Some academics are fond of arguing that the OECD abandoned the ALP in all bit name some time ago. So I wonder whether this is really a substantive change or just a rhetorical shift designed to underline that BEPS is a ‘radical rethink’.

Chris thinks that “[t]his is a clear indication that apportionment may be considered as the way to deal with high value intangibles.” It does seem to imply that the OECD may come more into line with the Chinese approach.

Tax reporting

Noting that “timely, comprehensive and relevant information on tax planning strategies is often unavailable to tax administrations”, the action plan proposes to:

Develop rules regarding transfer pricing documentation to enhance transparency for tax administration, taking into consideration the compliance costs for business. The rules to be developed will include a requirement that MNE’s provide all relevant governments with needed information on their global allocation of the income, economic activity and taxes paid among countries according to a common template.

Chris thinks that this is “very significant”, and that “business needs to develop a strategic response to the issue of transparency”. I think that it is worth considering in the context of the report to the OECD task force on tax and development last year [pdf], which outlined the information challenges faced by developing country tax authorities. The main value of a global report as proposed would be to give tax authority in country A some readily available information on a multinational’s operations in country B, if neither country is the head office. At the moment this is difficult to obtain, because the subsidiary in country A can’t be required to provide information on a sister company in country B, despite them being under common control. Tackling this problem through global documentation seems sensible.

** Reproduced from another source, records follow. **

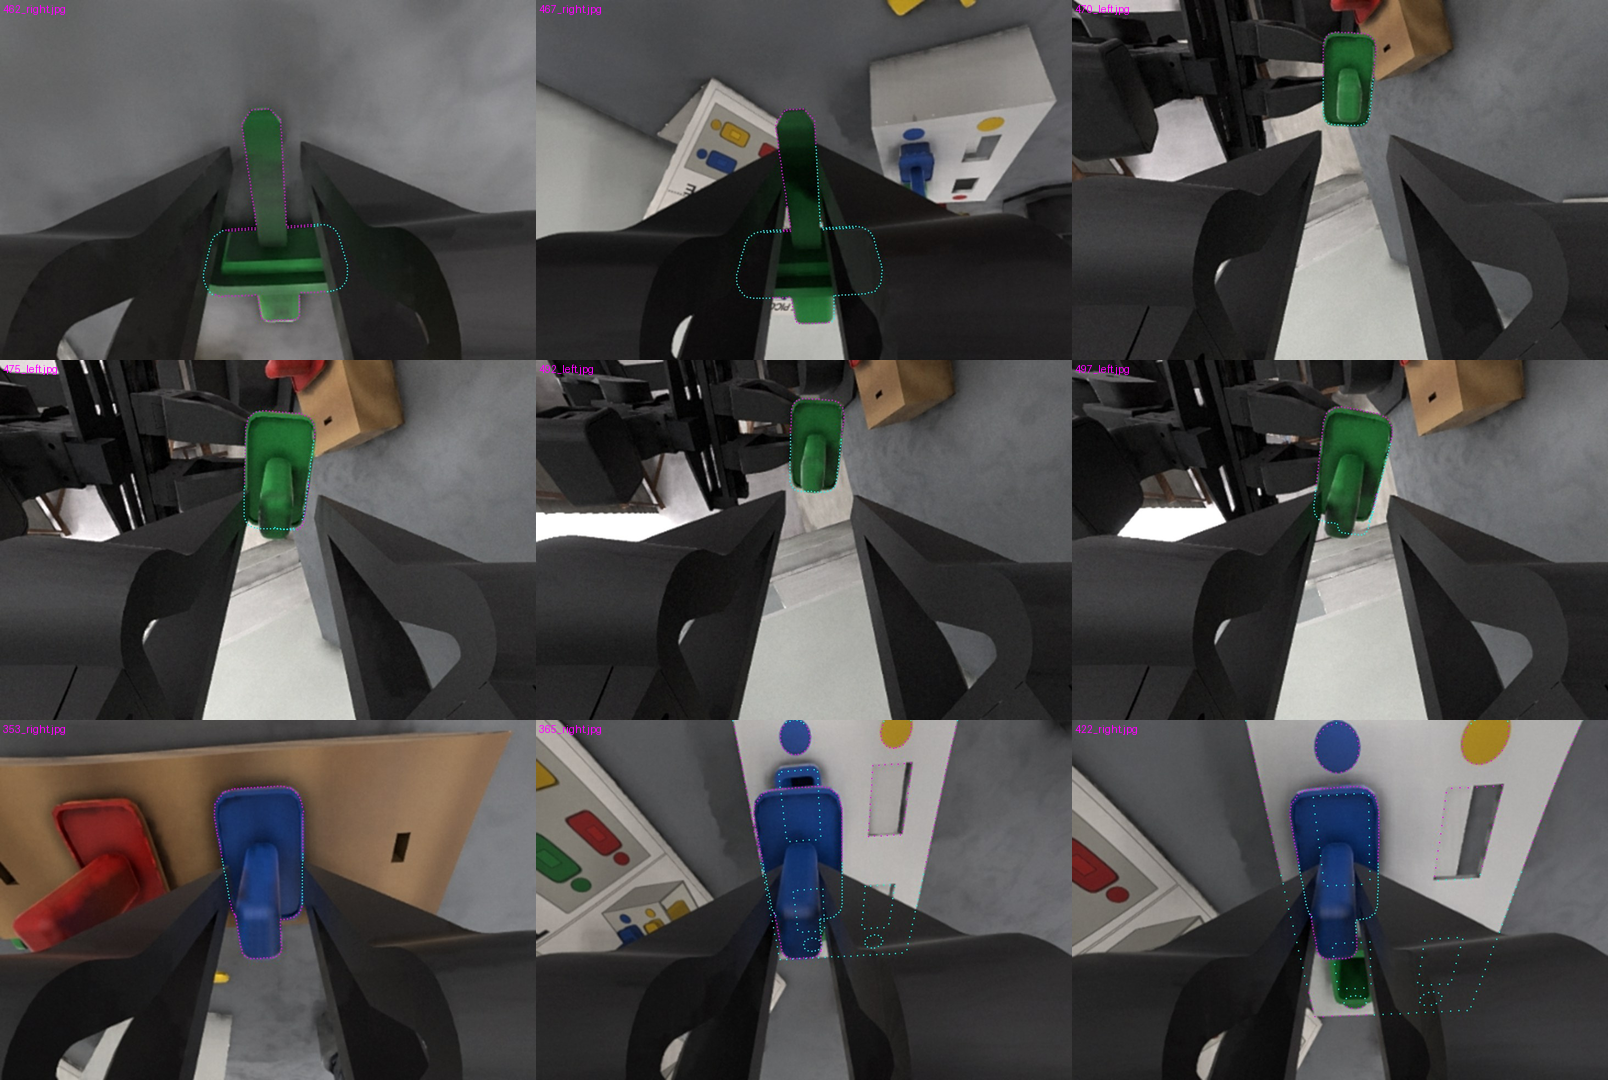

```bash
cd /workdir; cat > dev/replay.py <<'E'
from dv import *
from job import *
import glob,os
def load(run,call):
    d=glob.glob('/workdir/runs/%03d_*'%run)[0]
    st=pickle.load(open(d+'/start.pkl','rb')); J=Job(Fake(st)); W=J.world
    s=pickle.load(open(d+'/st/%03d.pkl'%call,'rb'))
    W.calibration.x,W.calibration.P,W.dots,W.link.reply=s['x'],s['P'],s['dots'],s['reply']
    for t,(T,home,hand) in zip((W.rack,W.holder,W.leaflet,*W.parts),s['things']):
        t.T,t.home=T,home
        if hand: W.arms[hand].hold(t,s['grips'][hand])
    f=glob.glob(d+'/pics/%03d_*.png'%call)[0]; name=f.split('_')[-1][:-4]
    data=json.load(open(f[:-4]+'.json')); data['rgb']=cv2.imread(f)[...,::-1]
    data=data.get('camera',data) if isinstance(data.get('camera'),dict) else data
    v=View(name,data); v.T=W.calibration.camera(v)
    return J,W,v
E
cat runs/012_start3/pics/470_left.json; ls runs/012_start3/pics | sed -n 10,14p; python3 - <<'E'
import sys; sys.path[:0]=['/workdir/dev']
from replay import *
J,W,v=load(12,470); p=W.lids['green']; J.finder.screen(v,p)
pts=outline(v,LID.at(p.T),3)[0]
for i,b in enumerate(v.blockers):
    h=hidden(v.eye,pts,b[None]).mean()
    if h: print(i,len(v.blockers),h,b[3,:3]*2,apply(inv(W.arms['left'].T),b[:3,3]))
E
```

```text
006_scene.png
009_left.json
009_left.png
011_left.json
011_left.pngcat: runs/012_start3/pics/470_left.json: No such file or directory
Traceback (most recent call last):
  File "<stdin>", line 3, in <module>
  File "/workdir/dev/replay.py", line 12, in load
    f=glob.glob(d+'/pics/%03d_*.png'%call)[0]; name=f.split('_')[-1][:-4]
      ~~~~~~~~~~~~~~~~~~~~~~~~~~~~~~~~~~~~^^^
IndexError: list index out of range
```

A multilateral treaty and mandatory arbitration

I said when the original BEPS report came out that a multilateral treaty designed to update current treaties in one fell swoop has potential dangers for developing countries. They’re mostly excluded form the BEPS process, but a multilateral treaty could gain such momentum that it becomes obligatory for them to sign up, despite the difference of interests acknowledged by the existence of separate UN and OECD model bilateral treaties. The new UN tax committee‘s response to any multilateral treaty will surely be very significant.

As an example, the Action Plan implies that one area for change is in the area of mutual agreement procedures (MAPs) and arbitration:

Develop solutions to address obstacles that prevent countries from solving treaty-related disputes under MAP, including the absence of arbitration provisions in most treaties and the fact that access to MAP and arbitration may be denied in certain cases.

Alison Christians has written about her concerns about this in the past. Experience with investment treaties shows that developing countries should be wary of mandatory arbitration, yet they may find themselves with little choice if this makes it into a multilateral treaty.

G20 versus OECD

The new model of G20-OECD cooperation is intriguing. The Action Plan explains it as follows:

interested G20 countries that are not members of the OECD will be invited to be part of the project as Associates, i.e. on an equal footing with OECD members (including at the level of the subsidiary bodies involved in the work on BEPS), and will be expected to associate themselves with the outcome of the BEPS Project.

The equal footing part is new and unusual, but that last clause means that countries who have got used to stating their difference of opinion with the OECD will presumably want to think carefully. I will be very interested to see which of the non-OECD G20 members take up this invitation.